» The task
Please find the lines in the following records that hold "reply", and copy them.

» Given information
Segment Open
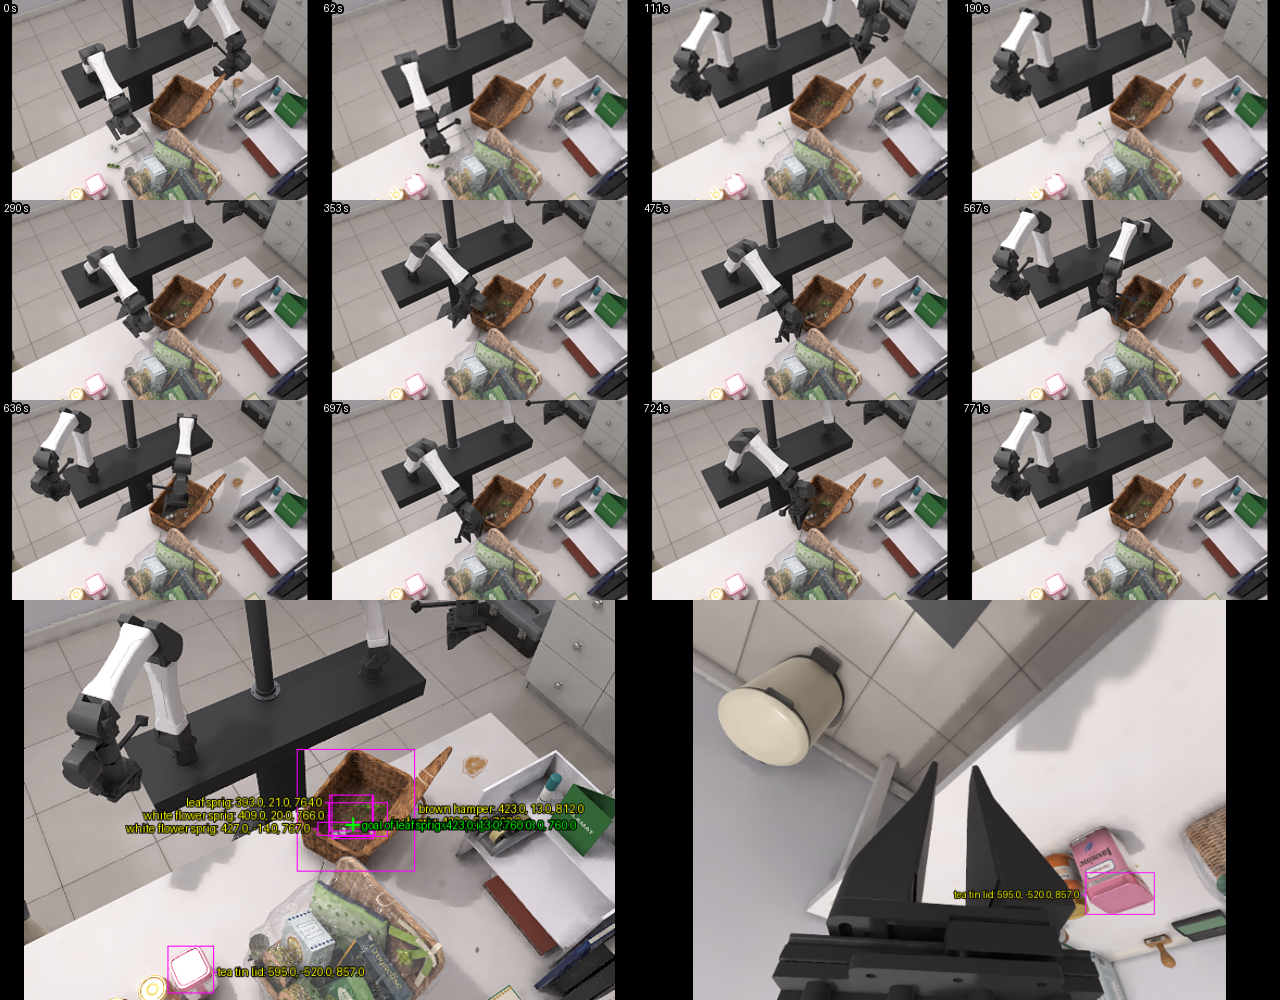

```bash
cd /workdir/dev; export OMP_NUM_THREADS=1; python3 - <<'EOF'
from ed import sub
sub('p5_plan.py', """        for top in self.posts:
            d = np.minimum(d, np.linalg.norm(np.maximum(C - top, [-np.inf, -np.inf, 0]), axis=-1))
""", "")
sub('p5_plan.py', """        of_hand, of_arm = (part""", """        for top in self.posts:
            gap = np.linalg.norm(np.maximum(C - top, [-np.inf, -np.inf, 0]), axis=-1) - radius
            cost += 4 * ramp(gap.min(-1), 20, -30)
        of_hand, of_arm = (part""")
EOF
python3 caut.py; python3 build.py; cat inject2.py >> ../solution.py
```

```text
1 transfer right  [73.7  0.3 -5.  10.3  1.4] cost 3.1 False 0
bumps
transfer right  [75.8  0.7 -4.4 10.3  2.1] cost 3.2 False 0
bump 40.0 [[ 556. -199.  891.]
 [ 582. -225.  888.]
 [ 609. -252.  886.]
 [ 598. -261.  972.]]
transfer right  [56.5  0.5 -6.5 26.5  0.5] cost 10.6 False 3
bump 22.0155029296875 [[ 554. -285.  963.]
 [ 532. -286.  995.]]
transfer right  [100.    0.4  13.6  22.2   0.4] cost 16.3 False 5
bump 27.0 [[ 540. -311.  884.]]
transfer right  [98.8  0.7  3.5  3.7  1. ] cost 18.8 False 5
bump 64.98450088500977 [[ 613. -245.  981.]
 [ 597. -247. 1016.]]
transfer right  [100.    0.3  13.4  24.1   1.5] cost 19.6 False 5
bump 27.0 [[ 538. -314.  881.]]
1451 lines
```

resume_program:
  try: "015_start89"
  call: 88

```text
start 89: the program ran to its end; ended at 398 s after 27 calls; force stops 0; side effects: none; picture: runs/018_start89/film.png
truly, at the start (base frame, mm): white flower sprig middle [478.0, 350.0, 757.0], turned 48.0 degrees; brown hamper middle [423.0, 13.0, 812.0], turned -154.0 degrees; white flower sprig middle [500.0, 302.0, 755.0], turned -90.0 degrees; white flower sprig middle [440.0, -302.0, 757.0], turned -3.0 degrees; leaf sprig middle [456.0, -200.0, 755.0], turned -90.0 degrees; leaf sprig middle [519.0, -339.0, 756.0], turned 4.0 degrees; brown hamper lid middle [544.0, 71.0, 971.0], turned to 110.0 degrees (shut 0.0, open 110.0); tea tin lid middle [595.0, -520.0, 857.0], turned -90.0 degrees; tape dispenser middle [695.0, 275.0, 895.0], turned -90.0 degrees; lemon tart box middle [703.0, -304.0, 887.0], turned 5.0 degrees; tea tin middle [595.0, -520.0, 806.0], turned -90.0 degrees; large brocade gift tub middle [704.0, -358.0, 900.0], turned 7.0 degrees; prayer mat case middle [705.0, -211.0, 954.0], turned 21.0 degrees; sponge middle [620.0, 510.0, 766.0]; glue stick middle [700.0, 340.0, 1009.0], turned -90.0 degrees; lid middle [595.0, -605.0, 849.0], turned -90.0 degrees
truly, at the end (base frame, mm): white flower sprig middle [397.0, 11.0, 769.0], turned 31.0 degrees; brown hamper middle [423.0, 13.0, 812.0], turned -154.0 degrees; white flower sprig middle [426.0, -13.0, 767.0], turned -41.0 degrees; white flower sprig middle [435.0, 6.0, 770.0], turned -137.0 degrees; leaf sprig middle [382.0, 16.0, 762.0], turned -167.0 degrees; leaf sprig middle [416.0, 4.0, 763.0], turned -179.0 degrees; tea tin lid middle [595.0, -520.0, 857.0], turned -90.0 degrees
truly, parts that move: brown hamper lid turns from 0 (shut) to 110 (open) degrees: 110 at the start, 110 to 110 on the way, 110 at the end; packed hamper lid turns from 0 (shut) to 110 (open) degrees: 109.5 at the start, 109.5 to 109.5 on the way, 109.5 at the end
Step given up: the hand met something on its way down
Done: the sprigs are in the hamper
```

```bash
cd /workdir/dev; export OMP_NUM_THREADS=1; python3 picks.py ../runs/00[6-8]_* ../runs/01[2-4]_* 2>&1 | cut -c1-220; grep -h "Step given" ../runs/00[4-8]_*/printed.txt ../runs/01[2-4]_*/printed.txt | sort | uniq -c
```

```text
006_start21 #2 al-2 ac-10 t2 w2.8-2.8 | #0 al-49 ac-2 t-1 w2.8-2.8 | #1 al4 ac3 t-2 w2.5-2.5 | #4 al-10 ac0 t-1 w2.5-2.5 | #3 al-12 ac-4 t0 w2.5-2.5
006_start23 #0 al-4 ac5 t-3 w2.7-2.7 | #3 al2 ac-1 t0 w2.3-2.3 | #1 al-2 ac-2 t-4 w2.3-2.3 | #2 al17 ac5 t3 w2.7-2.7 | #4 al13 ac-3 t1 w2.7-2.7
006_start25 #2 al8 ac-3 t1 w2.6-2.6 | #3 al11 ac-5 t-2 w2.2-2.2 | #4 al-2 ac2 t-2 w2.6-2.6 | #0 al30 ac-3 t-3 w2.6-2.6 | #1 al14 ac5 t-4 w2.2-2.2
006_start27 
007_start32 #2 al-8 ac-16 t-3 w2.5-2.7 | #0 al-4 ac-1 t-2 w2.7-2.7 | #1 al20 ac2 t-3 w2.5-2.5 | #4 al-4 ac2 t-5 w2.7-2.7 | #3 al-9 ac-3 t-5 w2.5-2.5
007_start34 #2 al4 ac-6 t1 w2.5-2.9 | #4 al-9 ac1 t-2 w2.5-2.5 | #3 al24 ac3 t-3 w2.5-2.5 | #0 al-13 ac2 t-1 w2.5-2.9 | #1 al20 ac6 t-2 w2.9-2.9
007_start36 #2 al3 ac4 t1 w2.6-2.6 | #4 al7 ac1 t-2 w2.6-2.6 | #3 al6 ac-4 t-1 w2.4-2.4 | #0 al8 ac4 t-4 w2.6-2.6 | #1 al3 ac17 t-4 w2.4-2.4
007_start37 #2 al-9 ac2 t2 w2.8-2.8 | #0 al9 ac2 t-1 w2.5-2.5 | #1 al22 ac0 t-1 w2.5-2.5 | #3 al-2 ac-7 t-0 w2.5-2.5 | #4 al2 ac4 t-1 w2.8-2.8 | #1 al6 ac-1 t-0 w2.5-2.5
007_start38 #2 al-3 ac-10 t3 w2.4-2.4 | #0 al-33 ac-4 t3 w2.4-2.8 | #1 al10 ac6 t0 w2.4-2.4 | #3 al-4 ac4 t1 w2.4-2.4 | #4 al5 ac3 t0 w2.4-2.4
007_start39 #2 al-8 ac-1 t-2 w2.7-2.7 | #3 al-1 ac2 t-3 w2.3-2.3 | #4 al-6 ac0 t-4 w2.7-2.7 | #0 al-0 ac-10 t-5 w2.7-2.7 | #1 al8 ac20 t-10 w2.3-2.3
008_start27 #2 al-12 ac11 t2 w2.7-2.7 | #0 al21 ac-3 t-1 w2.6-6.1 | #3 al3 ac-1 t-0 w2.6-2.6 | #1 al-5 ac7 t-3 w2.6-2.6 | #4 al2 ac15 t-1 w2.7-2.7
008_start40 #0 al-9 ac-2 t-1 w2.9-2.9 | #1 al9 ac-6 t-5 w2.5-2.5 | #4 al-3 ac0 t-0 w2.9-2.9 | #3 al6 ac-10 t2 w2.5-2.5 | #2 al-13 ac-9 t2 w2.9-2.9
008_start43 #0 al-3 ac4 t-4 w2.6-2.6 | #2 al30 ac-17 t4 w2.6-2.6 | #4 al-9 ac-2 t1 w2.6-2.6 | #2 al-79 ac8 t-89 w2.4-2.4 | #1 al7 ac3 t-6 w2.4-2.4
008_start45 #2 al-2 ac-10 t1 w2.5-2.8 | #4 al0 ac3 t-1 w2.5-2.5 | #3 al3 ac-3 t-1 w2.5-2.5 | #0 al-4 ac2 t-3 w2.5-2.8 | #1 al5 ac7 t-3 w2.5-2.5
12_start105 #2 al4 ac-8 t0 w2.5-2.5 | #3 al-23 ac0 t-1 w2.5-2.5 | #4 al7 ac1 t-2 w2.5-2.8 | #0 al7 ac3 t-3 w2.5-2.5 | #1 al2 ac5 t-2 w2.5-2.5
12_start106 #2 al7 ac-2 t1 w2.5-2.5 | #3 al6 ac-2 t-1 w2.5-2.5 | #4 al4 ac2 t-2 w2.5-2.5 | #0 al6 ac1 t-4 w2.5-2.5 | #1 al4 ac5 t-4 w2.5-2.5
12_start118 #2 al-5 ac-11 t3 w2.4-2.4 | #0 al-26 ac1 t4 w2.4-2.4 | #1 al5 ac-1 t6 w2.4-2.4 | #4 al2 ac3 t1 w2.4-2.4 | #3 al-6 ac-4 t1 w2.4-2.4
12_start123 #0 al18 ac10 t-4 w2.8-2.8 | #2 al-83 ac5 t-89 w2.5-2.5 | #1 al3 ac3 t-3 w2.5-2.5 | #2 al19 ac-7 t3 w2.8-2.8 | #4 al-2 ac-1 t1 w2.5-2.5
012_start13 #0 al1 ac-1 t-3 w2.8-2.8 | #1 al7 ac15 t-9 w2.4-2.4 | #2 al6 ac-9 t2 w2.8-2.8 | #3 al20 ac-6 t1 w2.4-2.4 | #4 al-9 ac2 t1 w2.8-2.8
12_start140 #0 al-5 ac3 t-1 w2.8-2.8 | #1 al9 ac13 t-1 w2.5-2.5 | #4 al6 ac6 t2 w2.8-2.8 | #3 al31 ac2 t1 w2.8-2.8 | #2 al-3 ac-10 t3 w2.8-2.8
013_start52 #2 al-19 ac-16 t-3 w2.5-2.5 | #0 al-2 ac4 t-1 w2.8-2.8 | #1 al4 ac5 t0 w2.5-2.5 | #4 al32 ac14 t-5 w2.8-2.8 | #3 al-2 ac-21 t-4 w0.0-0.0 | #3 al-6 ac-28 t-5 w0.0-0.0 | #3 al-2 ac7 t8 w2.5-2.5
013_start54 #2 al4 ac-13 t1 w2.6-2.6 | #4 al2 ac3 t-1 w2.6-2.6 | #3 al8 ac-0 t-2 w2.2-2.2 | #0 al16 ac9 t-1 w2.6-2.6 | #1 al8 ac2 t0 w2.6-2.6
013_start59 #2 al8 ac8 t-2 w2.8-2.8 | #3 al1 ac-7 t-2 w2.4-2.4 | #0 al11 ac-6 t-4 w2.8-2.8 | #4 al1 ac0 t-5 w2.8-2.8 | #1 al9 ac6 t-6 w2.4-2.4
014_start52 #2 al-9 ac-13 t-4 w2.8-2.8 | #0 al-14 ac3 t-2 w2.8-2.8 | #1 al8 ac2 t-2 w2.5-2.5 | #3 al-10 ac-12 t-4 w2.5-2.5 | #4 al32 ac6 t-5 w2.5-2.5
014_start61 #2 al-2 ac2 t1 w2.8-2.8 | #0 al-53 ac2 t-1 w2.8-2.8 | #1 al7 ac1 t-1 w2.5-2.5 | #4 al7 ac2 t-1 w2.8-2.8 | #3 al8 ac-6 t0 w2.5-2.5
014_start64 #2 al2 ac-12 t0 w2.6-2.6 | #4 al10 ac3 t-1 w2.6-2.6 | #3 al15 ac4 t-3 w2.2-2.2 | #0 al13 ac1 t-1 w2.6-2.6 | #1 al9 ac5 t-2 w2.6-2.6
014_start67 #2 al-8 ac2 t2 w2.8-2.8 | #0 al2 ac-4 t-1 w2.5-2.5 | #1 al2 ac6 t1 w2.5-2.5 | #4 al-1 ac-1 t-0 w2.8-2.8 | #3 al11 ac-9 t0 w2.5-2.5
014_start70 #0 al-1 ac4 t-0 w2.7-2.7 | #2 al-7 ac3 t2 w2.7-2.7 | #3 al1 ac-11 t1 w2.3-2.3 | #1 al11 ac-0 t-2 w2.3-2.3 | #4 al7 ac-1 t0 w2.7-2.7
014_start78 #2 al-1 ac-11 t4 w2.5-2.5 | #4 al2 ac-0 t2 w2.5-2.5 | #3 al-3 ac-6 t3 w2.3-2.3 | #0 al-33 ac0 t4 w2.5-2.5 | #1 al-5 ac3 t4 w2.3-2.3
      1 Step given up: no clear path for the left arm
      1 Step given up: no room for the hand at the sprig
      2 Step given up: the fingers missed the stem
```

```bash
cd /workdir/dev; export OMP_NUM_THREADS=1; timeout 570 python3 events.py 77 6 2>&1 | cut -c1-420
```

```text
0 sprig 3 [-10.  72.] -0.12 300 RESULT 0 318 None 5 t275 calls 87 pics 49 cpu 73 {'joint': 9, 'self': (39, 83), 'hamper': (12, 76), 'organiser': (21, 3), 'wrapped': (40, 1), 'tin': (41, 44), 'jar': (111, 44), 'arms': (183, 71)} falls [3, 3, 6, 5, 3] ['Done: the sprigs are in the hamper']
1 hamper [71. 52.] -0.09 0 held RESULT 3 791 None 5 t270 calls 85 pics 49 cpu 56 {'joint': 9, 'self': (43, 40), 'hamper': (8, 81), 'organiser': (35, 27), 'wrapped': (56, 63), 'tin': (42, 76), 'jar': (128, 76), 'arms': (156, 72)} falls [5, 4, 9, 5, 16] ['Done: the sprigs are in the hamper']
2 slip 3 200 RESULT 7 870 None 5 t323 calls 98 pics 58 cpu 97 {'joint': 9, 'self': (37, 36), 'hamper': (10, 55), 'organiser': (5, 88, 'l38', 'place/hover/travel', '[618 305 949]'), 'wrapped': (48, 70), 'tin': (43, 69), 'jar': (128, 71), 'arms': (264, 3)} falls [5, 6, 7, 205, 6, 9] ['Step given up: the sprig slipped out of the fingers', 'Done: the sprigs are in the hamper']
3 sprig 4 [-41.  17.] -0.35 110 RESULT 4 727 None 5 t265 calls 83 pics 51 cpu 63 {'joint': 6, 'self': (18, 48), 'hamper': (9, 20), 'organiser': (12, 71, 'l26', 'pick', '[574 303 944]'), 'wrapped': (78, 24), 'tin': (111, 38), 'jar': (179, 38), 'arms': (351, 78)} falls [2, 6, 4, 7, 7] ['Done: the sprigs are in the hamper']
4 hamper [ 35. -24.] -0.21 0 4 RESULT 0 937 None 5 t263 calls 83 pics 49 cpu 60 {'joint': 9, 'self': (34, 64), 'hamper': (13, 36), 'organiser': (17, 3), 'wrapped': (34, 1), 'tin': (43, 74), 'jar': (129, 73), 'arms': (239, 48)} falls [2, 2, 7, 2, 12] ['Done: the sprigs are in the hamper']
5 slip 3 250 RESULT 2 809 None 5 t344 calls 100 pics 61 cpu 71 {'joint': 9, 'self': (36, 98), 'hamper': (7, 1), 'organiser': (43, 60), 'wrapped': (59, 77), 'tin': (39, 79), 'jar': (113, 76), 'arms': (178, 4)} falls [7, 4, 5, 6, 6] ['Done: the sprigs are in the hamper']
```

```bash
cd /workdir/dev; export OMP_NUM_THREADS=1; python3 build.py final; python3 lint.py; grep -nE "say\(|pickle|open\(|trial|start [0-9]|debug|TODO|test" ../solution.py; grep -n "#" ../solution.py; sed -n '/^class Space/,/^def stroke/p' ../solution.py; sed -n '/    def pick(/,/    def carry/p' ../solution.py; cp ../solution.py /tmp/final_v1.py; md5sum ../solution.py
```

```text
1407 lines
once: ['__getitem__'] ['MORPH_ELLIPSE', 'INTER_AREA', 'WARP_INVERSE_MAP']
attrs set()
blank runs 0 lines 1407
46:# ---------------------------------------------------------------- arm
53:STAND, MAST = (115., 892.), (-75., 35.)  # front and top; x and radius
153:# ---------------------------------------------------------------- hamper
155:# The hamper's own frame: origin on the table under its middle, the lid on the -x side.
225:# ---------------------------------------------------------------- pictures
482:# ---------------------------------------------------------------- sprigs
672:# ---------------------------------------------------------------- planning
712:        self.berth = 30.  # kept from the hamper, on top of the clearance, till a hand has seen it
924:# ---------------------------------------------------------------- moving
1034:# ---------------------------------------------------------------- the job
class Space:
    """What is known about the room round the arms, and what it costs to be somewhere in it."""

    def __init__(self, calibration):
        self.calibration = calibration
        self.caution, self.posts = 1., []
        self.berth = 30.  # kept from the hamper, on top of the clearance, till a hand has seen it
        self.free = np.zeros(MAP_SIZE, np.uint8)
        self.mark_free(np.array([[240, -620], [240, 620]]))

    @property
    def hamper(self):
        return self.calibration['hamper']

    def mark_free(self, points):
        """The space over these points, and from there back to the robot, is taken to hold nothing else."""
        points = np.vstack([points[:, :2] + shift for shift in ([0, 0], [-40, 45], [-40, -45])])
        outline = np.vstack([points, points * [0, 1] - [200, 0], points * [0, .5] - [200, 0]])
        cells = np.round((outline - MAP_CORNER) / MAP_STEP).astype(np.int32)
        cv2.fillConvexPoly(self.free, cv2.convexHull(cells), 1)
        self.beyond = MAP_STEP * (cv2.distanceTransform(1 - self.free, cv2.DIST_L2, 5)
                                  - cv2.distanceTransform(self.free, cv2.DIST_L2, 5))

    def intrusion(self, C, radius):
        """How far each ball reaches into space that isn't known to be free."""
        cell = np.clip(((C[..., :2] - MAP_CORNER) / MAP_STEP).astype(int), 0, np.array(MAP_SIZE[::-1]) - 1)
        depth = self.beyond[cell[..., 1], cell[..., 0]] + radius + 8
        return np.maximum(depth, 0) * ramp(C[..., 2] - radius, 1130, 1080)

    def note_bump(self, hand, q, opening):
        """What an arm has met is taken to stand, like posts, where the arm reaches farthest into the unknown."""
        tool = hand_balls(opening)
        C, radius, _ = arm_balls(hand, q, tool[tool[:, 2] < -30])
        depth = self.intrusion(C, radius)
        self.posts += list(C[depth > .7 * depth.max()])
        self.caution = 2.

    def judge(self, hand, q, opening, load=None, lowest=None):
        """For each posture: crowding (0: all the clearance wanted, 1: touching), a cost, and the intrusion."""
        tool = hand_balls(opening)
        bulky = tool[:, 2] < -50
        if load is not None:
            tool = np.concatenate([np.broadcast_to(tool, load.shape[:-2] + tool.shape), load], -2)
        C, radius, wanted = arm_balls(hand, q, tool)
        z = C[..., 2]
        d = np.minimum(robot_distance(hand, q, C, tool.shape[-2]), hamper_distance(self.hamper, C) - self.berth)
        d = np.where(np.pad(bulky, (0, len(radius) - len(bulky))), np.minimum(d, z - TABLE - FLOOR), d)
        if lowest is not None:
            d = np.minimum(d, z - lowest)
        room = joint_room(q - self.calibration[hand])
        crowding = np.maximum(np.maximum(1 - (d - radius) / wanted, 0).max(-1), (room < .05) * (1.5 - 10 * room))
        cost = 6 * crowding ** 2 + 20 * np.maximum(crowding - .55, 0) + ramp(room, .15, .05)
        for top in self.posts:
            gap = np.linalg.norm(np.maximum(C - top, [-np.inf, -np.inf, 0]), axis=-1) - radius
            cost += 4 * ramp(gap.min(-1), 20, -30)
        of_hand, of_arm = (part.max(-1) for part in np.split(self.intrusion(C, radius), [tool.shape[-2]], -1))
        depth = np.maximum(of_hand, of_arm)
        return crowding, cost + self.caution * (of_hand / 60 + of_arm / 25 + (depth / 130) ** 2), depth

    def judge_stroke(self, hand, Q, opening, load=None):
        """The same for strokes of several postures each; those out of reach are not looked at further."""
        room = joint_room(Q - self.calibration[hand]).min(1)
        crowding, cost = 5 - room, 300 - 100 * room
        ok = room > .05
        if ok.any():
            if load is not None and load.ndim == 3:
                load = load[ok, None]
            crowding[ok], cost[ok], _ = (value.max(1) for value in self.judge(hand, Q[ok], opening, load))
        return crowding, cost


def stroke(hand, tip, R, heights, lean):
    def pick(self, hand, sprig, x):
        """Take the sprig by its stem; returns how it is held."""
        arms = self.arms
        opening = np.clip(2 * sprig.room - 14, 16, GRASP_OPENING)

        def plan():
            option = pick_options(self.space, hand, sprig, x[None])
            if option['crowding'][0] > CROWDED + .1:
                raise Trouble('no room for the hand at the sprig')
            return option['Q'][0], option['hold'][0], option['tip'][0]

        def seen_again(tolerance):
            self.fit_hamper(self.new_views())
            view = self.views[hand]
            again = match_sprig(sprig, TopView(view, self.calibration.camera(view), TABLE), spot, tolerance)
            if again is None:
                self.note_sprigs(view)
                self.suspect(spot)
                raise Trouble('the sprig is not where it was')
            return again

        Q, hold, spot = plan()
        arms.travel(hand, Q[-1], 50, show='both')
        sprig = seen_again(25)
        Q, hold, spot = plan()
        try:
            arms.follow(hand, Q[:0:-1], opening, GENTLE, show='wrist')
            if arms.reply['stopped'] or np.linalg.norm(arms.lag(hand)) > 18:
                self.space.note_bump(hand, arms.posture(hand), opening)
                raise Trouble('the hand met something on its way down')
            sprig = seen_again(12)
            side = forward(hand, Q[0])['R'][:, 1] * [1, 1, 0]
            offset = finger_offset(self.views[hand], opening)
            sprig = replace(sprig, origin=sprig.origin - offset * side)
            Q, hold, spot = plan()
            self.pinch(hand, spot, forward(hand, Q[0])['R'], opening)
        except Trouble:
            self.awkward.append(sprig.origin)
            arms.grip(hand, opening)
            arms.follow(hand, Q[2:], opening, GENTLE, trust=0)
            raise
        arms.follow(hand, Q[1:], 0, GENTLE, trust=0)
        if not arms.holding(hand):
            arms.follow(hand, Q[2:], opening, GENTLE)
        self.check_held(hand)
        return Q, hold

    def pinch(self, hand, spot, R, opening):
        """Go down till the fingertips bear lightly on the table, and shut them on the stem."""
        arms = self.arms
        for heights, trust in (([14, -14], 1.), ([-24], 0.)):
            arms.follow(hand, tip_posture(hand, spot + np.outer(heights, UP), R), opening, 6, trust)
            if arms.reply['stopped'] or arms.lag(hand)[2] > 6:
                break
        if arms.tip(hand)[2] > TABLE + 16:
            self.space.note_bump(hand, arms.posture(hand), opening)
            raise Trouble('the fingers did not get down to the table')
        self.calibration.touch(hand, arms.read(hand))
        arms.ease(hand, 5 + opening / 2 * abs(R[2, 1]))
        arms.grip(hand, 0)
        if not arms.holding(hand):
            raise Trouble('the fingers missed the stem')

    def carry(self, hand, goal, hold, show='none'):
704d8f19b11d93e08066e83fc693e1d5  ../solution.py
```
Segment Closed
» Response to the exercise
            if arms.reply['stopped'] or np.linalg.norm(arms.lag(hand)) > 18:
            if arms.reply['stopped'] or arms.lag(hand)[2] > 6:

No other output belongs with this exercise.